Was ich „auf den Tod“ nicht ertrage, sind diese beim Vorbeigehen künstlich hustenden Passanten, wenn ich eh schon extra am Rand „abgesondert“ und mit größtmöglicher Rücksichtnahme (muss den Leuten nicht meinen Qualm in den Weg blasen, halte die Fluppe auch immer weg, wenn Kinder vorbeigehen o.ä.) irgendwo draußen rauche.
Ja, das ist wirklich überzogen.
 
Sehr gut, und längst überfällig ! Bin gespannt wie so einige Dauerquarzer im Stadion darauf reagieren…?!?
 
Mich stört es unwahrscheinlich, wenn ich den Geruch von Kaffee riechen muss. Ich kann trotzdem nicht erwarten, dass andere von sich aus Rücksicht auf mich nehmen.

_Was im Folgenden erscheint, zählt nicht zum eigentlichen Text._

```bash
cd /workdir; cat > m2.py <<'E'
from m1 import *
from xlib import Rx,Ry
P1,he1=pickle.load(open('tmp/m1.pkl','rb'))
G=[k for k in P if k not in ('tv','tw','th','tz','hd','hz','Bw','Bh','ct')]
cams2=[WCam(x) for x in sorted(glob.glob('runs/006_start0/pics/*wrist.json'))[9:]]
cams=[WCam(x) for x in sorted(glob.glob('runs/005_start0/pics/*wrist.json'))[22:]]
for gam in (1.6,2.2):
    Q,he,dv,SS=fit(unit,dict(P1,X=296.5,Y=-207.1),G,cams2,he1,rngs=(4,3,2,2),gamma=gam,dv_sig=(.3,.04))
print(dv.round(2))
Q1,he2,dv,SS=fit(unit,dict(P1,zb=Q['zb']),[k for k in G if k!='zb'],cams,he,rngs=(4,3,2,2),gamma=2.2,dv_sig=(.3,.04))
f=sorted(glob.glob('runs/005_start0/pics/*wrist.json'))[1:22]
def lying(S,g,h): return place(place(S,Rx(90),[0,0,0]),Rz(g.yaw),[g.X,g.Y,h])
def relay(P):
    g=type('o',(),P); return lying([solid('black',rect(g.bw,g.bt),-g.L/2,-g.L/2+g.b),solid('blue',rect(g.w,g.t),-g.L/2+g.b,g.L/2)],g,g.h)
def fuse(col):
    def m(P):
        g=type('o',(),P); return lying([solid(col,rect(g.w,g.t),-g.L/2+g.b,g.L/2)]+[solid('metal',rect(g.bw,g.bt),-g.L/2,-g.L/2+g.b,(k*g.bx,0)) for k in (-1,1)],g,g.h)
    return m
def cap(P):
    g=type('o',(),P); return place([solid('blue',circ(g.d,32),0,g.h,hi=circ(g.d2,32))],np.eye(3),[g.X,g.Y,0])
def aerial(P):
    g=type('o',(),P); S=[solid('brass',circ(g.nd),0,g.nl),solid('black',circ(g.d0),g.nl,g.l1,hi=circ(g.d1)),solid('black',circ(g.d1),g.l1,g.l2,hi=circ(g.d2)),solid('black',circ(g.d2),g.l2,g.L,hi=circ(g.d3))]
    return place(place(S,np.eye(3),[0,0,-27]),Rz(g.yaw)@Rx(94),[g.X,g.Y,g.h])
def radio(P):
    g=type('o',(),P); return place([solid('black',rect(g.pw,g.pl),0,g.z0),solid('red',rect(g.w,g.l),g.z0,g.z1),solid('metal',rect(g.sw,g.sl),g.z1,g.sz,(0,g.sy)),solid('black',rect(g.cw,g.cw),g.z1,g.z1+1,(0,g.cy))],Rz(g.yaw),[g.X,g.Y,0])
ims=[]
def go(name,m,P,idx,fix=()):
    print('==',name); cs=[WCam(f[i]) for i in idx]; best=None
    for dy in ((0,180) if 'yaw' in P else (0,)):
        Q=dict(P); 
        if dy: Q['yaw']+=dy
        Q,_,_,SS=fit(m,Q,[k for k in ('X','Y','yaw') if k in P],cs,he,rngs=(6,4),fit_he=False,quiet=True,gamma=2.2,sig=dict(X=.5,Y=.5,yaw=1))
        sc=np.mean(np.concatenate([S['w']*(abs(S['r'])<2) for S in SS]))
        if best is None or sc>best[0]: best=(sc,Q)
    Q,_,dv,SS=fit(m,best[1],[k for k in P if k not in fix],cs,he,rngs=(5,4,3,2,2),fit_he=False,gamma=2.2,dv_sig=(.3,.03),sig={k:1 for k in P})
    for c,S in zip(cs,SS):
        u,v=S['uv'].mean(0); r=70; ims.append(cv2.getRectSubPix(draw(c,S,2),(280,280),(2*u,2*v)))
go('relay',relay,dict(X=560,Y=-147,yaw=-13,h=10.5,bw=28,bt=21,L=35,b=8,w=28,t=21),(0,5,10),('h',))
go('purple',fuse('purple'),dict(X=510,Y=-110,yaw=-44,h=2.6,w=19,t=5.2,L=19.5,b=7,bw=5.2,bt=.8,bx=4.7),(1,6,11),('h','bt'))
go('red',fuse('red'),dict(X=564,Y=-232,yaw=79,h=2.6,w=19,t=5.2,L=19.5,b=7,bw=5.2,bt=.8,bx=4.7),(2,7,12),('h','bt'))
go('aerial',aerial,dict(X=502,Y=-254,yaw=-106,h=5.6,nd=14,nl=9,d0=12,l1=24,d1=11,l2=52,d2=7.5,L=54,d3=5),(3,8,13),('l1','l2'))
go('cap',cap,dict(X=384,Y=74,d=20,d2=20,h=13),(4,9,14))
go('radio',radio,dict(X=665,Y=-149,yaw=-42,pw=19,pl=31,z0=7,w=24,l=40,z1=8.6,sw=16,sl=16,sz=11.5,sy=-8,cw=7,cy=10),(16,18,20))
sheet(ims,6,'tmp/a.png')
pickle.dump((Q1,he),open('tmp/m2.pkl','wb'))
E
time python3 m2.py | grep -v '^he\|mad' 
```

Bedenke, Raucherei gehörte über Jahrzehnte zum normalen Leben dazu. Komisch war, wer nicht geraucht hat. Es war gesellschaftlich total anerkannt.

Zigarettenqualm stört ja auch nicht automatisch jeden.

Derjenige, den es stört, macht es ja zum Problem. Ich teile daher Deine Ansicht nicht, dass das Gespräch vom Raucher ausgehen, sollte.

Das mit der Zigarette im Rucksack ist natürlich ein absolutes NoGo. Sowas fällt unter Sachbeschädigung und ist zum Glück nicht die Regel. Vielleicht vergleichbar mit der Autotür, mit der man beim Öffnen der Tür Nachbars Auto antischt. Da gibt es ja auch so Granaten, die es kategorisch abstreiten (sogar, wenn der Ehepartner noch im angetitschten Auto sitzt).

Es hat sich mal jemand in meine Zigarette gelehnt. Da haben wir auch drüber gesprochen. Dem war seine Jacke egal. Fand es zwar komisch, aber auch sowas soll es geben…
Hast du gerade einen Geruch mit dem Rauch von Zigaretten verglichen?